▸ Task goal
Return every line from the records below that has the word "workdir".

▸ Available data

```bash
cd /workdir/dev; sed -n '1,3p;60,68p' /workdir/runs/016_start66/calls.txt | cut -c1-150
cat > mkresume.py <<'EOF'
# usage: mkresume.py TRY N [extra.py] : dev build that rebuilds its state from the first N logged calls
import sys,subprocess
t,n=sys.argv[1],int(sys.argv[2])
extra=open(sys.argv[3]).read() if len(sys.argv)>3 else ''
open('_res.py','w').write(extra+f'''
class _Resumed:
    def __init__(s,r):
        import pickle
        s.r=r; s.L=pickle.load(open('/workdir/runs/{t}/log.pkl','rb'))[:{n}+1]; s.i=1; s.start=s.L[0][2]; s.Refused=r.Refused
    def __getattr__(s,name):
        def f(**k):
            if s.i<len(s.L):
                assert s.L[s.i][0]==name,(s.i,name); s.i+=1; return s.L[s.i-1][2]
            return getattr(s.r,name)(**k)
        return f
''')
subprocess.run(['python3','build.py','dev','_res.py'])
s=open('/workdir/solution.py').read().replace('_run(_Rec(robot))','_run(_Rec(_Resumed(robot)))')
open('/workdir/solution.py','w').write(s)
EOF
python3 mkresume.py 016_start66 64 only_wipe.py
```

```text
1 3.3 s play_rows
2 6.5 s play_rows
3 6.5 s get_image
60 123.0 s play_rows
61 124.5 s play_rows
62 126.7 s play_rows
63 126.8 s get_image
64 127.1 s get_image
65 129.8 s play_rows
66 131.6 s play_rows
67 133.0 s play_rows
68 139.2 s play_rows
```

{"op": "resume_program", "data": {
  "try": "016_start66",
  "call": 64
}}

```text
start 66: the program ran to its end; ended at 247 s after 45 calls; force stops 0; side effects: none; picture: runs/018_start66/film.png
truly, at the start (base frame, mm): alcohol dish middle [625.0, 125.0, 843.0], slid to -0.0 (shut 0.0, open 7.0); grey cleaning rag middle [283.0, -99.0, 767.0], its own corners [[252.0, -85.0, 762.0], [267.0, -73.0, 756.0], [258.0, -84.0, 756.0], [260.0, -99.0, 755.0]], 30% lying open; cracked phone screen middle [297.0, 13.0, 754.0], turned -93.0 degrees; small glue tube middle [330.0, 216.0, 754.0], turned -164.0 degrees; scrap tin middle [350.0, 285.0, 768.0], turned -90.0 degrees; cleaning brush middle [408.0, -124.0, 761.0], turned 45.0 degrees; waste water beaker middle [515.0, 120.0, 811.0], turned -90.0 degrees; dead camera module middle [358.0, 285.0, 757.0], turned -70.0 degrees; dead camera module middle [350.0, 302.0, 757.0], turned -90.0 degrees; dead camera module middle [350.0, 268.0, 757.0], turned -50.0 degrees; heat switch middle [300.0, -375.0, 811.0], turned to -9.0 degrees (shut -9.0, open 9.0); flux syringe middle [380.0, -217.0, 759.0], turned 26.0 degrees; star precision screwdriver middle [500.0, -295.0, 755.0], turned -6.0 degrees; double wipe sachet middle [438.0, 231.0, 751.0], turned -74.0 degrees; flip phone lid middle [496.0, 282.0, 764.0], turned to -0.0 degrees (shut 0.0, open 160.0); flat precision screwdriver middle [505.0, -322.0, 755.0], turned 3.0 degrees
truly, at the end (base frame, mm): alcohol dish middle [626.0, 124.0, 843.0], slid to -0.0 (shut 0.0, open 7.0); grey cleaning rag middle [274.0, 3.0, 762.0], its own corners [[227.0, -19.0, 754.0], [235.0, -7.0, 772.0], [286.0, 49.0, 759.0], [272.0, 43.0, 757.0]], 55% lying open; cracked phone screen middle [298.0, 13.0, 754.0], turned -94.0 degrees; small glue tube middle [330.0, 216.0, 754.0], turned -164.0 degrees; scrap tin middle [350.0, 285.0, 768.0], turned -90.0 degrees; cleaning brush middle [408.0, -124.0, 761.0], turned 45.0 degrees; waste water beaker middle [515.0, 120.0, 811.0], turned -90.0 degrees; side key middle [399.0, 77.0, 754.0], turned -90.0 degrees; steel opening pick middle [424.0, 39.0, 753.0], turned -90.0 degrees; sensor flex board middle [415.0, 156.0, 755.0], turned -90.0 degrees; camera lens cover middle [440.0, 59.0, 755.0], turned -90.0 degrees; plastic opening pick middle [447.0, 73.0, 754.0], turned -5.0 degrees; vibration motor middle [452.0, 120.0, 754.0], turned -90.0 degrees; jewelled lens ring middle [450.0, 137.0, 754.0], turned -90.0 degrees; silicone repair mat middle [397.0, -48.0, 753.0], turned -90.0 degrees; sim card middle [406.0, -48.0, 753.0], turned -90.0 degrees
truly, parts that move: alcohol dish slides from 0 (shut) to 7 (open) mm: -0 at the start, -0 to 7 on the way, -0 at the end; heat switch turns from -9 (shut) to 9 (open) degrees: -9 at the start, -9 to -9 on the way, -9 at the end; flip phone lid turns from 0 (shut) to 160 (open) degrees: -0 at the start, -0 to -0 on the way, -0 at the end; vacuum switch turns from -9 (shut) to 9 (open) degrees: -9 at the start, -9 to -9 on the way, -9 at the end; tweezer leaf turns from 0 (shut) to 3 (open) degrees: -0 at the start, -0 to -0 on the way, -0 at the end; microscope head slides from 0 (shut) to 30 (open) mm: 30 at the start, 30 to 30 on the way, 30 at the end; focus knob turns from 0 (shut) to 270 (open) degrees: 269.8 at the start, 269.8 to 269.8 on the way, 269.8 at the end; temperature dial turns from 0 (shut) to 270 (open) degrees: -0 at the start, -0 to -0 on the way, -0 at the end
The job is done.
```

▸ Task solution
cd /workdir/dev; sed -n '1,3p;60,68p' /workdir/runs/016_start66/calls.txt | cut -c1-150
        s.r=r; s.L=pickle.load(open('/workdir/runs/{t}/log.pkl','rb'))[:{n}+1]; s.i=1; s.start=s.L[0][2]; s.Refused=r.Refused
s=open('/workdir/solution.py').read().replace('_run(_Rec(robot))','_run(_Rec(_Resumed(robot)))')
open('/workdir/solution.py','w').write(s)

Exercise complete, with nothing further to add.